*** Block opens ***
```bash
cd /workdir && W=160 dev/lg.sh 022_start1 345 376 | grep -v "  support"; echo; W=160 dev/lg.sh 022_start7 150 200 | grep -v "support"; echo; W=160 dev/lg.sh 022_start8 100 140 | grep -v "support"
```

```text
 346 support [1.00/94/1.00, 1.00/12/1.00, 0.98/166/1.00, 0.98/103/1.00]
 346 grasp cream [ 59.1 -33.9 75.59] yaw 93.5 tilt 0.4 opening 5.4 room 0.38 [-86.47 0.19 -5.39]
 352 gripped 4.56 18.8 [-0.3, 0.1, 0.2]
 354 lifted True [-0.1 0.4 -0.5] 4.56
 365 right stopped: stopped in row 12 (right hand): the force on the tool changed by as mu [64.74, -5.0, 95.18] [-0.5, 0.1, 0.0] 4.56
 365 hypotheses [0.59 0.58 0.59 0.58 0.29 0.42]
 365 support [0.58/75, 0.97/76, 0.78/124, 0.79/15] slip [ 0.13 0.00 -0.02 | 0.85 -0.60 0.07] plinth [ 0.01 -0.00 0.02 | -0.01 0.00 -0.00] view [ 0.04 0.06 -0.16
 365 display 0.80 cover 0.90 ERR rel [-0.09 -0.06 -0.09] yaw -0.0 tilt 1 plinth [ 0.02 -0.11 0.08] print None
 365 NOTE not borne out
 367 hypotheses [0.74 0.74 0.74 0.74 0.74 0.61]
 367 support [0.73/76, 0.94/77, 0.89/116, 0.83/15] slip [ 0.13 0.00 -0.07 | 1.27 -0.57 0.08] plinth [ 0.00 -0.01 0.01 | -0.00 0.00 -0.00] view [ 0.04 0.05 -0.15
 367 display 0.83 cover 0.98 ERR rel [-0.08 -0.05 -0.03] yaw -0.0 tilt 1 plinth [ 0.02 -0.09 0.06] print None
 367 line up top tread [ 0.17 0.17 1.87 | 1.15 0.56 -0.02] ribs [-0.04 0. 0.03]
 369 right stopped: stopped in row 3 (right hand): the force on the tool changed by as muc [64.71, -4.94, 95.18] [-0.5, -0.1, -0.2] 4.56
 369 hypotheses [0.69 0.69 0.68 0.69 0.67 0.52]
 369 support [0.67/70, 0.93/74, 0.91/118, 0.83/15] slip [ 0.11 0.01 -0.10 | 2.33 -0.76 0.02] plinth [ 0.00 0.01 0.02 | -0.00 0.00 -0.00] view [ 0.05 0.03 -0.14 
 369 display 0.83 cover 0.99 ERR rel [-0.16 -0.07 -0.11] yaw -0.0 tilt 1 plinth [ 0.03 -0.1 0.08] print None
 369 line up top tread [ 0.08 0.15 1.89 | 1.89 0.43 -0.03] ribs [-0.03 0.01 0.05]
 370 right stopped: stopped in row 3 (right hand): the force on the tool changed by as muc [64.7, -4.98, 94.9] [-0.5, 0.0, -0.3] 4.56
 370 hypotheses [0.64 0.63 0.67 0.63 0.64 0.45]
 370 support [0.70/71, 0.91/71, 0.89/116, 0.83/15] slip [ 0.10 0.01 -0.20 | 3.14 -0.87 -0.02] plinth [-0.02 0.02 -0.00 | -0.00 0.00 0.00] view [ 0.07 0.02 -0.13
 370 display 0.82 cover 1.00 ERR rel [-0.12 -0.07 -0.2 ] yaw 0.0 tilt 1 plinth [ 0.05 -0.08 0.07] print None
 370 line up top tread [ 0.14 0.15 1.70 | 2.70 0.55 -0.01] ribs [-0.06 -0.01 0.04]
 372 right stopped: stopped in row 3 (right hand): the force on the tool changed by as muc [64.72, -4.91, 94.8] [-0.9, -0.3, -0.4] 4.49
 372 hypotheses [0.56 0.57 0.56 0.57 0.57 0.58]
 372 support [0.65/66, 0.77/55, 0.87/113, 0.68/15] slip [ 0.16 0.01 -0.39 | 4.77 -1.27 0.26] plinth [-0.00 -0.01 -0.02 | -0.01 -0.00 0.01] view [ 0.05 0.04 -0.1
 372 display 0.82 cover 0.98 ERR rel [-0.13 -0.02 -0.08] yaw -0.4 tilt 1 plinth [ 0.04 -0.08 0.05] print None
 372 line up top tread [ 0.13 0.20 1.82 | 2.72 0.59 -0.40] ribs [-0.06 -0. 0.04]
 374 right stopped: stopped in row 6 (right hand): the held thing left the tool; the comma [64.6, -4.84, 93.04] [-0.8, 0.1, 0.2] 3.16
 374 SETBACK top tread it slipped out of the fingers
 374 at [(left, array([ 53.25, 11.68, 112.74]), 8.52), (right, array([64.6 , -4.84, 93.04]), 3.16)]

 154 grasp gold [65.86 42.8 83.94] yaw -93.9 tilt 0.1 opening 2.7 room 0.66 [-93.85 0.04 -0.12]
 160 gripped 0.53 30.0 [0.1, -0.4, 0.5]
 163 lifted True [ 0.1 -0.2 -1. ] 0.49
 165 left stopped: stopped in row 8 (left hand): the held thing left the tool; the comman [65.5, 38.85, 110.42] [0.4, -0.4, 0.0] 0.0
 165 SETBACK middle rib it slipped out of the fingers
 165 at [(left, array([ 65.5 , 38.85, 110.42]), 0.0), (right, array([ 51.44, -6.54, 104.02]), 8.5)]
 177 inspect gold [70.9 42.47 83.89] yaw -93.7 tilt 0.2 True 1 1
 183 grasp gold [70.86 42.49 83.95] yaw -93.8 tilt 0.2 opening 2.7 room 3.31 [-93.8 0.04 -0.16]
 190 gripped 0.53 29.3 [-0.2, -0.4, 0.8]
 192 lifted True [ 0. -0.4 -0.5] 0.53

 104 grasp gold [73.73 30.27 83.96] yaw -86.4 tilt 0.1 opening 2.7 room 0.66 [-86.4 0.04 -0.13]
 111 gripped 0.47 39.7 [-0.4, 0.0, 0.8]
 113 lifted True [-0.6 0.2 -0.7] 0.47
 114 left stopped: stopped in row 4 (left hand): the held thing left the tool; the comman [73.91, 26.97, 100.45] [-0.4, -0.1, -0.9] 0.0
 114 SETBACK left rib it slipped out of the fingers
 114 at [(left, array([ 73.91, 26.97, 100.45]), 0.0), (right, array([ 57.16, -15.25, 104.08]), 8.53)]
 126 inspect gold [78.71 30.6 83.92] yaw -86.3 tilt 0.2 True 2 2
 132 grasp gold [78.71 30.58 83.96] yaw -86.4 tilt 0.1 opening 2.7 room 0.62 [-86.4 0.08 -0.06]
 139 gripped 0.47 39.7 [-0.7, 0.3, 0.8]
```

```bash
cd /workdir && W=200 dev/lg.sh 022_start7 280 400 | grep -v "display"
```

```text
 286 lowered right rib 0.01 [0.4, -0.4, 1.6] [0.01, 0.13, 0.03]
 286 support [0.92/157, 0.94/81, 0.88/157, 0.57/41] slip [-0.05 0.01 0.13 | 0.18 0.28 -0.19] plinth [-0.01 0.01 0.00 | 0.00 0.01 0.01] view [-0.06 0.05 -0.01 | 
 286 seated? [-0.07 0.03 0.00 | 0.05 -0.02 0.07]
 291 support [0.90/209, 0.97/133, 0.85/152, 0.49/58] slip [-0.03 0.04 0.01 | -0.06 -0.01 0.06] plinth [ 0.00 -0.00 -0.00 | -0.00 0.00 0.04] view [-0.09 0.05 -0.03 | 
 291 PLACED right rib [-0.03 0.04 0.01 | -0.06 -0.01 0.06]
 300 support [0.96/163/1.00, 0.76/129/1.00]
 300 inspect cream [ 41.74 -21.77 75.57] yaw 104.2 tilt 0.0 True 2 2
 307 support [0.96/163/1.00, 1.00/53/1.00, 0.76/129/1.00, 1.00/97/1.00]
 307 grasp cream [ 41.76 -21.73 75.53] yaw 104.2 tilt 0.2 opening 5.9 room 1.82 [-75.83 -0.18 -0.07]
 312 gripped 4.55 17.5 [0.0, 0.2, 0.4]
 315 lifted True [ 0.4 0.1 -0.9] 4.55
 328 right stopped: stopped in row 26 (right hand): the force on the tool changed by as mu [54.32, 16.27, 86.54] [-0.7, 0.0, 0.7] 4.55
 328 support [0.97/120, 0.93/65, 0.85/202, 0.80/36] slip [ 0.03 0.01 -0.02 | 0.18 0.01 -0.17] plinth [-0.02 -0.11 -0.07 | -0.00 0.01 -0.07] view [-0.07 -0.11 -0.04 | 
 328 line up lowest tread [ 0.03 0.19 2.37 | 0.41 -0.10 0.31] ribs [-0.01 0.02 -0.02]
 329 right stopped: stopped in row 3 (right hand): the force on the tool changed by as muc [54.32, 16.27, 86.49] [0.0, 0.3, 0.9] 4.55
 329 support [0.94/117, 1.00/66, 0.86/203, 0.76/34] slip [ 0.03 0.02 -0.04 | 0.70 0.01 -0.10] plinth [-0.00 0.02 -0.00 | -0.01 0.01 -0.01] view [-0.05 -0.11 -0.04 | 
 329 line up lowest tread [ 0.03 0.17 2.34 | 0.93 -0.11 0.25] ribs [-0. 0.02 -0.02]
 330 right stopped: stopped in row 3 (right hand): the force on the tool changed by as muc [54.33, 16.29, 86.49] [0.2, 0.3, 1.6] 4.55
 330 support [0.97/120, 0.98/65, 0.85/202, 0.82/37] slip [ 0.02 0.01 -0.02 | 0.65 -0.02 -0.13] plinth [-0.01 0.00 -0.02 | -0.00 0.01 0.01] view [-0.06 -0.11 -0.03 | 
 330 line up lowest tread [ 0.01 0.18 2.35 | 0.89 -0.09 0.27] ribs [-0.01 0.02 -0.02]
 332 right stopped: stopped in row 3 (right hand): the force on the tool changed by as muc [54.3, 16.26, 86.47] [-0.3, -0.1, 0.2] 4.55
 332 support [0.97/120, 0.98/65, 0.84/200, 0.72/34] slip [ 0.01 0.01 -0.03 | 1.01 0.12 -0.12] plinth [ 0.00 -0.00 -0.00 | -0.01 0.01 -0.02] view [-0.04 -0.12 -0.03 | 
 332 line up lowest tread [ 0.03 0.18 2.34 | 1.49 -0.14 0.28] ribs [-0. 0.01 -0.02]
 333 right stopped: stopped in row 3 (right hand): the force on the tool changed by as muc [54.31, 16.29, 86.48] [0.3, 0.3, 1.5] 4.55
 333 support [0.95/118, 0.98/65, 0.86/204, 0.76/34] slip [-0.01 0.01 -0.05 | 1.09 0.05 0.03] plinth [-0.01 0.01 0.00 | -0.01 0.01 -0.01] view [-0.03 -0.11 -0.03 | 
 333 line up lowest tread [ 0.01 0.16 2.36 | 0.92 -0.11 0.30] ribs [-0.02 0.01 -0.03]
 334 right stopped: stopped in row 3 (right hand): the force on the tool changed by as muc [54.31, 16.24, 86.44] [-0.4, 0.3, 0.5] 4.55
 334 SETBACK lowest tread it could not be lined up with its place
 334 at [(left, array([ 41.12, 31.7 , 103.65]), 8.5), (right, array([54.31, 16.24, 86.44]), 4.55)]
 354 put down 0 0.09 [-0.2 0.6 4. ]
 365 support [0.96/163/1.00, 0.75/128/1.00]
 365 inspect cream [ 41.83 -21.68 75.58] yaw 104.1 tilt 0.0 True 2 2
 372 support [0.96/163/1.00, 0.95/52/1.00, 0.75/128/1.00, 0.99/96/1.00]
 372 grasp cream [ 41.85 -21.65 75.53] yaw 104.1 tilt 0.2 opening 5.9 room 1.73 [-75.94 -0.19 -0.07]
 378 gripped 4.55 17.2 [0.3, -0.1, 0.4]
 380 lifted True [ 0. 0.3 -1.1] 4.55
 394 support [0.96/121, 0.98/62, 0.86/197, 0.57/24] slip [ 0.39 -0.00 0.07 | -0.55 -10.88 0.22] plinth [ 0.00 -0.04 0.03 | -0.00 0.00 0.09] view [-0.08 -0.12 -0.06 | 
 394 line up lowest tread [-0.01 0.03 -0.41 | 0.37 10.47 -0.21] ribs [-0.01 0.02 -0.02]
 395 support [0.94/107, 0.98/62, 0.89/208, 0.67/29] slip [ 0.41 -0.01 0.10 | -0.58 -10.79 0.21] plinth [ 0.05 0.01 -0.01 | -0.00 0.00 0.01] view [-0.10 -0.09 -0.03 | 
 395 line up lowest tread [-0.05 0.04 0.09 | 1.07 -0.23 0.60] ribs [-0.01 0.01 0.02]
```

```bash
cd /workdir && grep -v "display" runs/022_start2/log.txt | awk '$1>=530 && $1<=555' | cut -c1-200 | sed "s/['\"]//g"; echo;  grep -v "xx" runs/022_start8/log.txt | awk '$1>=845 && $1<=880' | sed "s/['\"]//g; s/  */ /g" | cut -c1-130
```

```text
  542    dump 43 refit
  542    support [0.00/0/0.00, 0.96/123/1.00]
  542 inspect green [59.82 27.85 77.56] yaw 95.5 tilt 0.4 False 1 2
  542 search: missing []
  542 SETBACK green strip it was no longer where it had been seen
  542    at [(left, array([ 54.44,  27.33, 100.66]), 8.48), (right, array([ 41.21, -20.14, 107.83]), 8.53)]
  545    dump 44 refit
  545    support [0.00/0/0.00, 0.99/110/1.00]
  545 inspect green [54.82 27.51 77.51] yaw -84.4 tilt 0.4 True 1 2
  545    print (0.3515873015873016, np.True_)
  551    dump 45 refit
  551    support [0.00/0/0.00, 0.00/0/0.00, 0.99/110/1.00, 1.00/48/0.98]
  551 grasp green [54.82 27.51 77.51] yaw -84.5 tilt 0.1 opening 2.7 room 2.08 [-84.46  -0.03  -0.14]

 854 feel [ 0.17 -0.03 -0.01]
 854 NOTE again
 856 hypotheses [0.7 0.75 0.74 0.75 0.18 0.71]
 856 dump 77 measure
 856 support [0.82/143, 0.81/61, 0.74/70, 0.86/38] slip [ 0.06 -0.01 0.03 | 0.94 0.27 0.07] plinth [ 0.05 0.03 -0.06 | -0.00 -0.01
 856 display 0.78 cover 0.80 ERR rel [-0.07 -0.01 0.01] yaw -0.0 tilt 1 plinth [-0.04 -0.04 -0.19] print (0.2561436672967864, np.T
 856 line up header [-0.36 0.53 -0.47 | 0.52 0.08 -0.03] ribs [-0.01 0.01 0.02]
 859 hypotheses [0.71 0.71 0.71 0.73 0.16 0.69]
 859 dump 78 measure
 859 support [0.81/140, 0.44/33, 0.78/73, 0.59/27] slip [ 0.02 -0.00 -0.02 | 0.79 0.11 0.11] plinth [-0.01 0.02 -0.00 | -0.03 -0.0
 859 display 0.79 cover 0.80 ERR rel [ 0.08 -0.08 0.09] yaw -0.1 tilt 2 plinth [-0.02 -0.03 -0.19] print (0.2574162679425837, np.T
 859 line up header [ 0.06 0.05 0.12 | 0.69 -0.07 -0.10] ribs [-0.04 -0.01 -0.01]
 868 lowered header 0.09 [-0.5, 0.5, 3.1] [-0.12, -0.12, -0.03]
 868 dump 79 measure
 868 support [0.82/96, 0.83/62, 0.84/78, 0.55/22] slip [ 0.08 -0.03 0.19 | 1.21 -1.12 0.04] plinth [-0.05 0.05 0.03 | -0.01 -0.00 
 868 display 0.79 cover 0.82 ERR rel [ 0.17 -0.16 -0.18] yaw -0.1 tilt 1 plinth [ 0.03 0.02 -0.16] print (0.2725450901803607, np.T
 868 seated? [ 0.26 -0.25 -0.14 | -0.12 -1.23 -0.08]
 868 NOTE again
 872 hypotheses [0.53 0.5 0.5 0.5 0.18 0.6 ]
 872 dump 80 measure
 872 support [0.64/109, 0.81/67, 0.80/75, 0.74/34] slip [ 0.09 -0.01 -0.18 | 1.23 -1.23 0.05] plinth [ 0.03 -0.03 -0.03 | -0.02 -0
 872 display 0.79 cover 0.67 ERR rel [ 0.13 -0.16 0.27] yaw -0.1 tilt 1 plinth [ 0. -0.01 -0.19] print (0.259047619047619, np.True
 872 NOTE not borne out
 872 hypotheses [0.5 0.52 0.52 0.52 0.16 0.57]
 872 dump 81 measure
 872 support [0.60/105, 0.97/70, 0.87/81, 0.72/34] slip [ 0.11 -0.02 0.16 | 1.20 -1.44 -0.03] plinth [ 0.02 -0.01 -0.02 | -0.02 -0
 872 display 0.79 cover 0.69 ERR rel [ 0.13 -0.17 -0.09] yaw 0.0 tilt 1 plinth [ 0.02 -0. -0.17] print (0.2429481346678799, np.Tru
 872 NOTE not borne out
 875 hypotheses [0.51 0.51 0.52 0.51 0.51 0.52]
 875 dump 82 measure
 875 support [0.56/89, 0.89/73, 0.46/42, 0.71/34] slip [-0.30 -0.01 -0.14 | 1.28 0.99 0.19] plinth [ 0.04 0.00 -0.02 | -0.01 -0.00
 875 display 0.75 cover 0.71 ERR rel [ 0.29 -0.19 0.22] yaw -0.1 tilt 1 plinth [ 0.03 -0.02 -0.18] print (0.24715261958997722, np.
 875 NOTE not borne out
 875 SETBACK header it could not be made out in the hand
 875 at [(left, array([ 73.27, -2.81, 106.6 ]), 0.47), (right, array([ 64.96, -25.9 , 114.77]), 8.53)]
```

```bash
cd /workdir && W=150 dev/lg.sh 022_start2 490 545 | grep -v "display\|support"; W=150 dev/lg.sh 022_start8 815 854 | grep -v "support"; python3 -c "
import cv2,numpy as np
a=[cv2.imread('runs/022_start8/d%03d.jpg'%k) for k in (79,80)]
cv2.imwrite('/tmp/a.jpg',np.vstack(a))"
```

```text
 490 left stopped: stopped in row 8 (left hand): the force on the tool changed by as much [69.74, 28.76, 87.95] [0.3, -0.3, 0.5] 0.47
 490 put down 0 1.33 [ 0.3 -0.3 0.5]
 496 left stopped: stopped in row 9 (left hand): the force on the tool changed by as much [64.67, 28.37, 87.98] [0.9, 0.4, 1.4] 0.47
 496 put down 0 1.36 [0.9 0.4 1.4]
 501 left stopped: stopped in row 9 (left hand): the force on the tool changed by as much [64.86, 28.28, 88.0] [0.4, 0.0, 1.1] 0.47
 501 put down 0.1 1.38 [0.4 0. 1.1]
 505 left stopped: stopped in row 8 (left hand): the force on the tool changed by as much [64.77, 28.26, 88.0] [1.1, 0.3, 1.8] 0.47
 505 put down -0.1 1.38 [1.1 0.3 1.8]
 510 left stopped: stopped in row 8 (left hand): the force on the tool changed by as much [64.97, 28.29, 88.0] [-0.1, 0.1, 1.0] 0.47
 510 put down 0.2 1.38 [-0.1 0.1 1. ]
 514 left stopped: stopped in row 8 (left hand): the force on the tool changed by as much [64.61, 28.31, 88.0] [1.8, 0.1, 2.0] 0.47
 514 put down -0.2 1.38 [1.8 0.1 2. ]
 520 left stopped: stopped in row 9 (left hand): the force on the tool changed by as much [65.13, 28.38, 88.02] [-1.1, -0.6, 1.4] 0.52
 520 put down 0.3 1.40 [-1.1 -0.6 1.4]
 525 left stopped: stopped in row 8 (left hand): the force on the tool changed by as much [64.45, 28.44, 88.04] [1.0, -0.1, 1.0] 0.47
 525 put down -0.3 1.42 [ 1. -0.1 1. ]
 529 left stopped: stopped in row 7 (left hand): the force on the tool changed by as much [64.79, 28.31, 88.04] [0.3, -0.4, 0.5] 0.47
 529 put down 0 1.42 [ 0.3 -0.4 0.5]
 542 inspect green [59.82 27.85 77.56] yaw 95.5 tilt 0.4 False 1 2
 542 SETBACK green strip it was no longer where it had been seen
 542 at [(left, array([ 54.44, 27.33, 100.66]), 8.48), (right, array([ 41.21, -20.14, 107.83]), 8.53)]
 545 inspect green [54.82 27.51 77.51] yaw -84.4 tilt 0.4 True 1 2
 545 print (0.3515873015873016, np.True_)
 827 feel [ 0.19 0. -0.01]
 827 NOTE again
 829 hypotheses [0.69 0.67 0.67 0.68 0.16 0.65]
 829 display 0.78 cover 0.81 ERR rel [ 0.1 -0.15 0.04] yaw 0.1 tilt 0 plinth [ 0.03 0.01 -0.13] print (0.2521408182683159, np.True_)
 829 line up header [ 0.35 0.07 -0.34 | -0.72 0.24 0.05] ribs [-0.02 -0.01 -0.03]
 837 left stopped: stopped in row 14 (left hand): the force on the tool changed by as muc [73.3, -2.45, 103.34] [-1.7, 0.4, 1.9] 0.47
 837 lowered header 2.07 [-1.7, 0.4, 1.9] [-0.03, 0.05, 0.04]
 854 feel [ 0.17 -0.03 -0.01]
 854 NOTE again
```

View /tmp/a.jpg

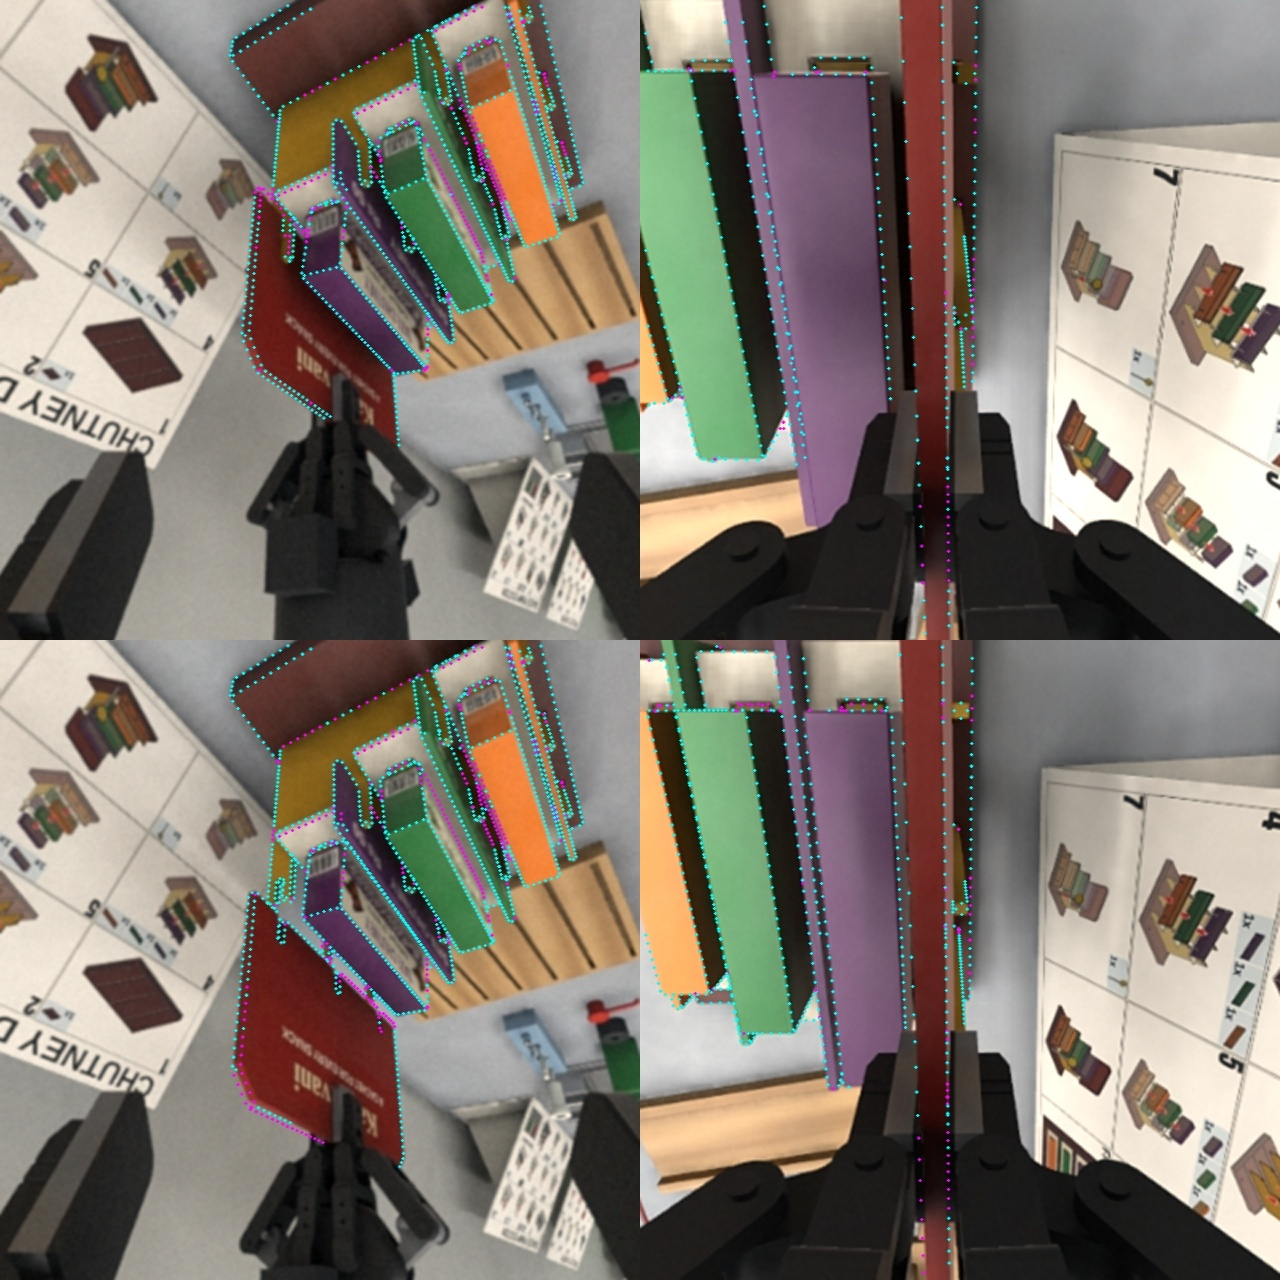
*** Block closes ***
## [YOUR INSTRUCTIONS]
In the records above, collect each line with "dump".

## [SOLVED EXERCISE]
  542    dump 43 refit
  545    dump 44 refit
  551    dump 45 refit
 856 dump 77 measure
 859 dump 78 measure
 868 dump 79 measure
 872 dump 80 measure
 872 dump 81 measure
 875 dump 82 measure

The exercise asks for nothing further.